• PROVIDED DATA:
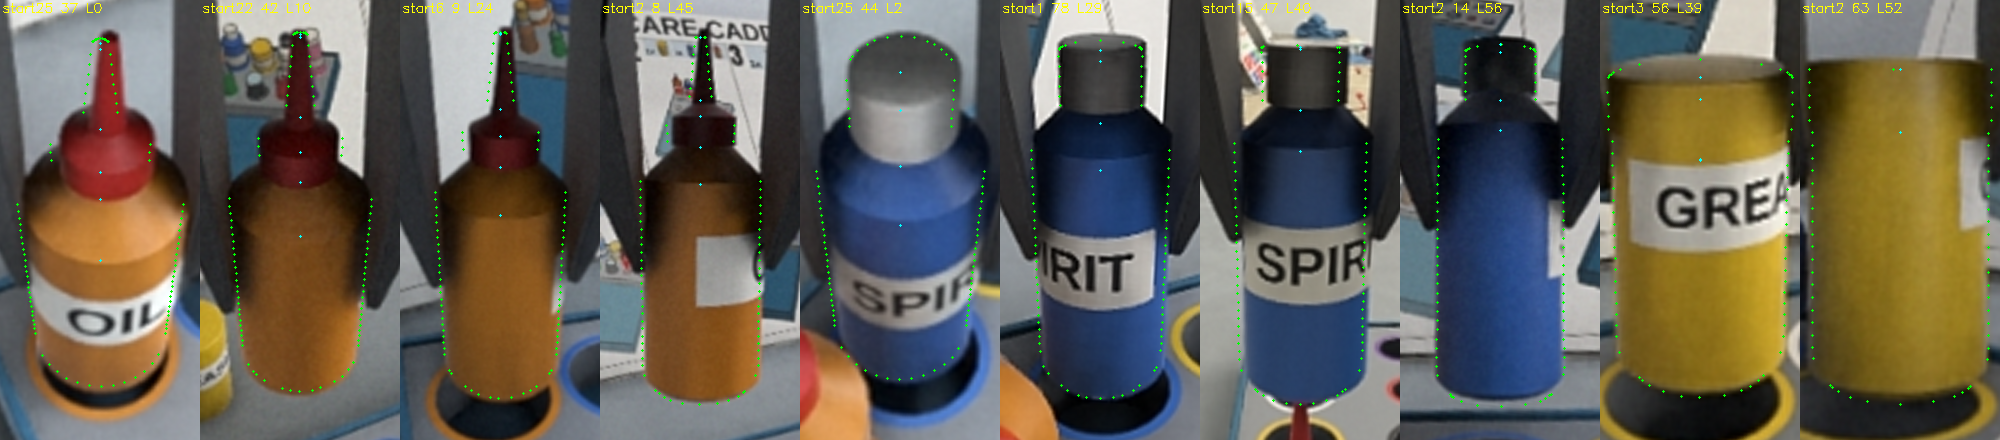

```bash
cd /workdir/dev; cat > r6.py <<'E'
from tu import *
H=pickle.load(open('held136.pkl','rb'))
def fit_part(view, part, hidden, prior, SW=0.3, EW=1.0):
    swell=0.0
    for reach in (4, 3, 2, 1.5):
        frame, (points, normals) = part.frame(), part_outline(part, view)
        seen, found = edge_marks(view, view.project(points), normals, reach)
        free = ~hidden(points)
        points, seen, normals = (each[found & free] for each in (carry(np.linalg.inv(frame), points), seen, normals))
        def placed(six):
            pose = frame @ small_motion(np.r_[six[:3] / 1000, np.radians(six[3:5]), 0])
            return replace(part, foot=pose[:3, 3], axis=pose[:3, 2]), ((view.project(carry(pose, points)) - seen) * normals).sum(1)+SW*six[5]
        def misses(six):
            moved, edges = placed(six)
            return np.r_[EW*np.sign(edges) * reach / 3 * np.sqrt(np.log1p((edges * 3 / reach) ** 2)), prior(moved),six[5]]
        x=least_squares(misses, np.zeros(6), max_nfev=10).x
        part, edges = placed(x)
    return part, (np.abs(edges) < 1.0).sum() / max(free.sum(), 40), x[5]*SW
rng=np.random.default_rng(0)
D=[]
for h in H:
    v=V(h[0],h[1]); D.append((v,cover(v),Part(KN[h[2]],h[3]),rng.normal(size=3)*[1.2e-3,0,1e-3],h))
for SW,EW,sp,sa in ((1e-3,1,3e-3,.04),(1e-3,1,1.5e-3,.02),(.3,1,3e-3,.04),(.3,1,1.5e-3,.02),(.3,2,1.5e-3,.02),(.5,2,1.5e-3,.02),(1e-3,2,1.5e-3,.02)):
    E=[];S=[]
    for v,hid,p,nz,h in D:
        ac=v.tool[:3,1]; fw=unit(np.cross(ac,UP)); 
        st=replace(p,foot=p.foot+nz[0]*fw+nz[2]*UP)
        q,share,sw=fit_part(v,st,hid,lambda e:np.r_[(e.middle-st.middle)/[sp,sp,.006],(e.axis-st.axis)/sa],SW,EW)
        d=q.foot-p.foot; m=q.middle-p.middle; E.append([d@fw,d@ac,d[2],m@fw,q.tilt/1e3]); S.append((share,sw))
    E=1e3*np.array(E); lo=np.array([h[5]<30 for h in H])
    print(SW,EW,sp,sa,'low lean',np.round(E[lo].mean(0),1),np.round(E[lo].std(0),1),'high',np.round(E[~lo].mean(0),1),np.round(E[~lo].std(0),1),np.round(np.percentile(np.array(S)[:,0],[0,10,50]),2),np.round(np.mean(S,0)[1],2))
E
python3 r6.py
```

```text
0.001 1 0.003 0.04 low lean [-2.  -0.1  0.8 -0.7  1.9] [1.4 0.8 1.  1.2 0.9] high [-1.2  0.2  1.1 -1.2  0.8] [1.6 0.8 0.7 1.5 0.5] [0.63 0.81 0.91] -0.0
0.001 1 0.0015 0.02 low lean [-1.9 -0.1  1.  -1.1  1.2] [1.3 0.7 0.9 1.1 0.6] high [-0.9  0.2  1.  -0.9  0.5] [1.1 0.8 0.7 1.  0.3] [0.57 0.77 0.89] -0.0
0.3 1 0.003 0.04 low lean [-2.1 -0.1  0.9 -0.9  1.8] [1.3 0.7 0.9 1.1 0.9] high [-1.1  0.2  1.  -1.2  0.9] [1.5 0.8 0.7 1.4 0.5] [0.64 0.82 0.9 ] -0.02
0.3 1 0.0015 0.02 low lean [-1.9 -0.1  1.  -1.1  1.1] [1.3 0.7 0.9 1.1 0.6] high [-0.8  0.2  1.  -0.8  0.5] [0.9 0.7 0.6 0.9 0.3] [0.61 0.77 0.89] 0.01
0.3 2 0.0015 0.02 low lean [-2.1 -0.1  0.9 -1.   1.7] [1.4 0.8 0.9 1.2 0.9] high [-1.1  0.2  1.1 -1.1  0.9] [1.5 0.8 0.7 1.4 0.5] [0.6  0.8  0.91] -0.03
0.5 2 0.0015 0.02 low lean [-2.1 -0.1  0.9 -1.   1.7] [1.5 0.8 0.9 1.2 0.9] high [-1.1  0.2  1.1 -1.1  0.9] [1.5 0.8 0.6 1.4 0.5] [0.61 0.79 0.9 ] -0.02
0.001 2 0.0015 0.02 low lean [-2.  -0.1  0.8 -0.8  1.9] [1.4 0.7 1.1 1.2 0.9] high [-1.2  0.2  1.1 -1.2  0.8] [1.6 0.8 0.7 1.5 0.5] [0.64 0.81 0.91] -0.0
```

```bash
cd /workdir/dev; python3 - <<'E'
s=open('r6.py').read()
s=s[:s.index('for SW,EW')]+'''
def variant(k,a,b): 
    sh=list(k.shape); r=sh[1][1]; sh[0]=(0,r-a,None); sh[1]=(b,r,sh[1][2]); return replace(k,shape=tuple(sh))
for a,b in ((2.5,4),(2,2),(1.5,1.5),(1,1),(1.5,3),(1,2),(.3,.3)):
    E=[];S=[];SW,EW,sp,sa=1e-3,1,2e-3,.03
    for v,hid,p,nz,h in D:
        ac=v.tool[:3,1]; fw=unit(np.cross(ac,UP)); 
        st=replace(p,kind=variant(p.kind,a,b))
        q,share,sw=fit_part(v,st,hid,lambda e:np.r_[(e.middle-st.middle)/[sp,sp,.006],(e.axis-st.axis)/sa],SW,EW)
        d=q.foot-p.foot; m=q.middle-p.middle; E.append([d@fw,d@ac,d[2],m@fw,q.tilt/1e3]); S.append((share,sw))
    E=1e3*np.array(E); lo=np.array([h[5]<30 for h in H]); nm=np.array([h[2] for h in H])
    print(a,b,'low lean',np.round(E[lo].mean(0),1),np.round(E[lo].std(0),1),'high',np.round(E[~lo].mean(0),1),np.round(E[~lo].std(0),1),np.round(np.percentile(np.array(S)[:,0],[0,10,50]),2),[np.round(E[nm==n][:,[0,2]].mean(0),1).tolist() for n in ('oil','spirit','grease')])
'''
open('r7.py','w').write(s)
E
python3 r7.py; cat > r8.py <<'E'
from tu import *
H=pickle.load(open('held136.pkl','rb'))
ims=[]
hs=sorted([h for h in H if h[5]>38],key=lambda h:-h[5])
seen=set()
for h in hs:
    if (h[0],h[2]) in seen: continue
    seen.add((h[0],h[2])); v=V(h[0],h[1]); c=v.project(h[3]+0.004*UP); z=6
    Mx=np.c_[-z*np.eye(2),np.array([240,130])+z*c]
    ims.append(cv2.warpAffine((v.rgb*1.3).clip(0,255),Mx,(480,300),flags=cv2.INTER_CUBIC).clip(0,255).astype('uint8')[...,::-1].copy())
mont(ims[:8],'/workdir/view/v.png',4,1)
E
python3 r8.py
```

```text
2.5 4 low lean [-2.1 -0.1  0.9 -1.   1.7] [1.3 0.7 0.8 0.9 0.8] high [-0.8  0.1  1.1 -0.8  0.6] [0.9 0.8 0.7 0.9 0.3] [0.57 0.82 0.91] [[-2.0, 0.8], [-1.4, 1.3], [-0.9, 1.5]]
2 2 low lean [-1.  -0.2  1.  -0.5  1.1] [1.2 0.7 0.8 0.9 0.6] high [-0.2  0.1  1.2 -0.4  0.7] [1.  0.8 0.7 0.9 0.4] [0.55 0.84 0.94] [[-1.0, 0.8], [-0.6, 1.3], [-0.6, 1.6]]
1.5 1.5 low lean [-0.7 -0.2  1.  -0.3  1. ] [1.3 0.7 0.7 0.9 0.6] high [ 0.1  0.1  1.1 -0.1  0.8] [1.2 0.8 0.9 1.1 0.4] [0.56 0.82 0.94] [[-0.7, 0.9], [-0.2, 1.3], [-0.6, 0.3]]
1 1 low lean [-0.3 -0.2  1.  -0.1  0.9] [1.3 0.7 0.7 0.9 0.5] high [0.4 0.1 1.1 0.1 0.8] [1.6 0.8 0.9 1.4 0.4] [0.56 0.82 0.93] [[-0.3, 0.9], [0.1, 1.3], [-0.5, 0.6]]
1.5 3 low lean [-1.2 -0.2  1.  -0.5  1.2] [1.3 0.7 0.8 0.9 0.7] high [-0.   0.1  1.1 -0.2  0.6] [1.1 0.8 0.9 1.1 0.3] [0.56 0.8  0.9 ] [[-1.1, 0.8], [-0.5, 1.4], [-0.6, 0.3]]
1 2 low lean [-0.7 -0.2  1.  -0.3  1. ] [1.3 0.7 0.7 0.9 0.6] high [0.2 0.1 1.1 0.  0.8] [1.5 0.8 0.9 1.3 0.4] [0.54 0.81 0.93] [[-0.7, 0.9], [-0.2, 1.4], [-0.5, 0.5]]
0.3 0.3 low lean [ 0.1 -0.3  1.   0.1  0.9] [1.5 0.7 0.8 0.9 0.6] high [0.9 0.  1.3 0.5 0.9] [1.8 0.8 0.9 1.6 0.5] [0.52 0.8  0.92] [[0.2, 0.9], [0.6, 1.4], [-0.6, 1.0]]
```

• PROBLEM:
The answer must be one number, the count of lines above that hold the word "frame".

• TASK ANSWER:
3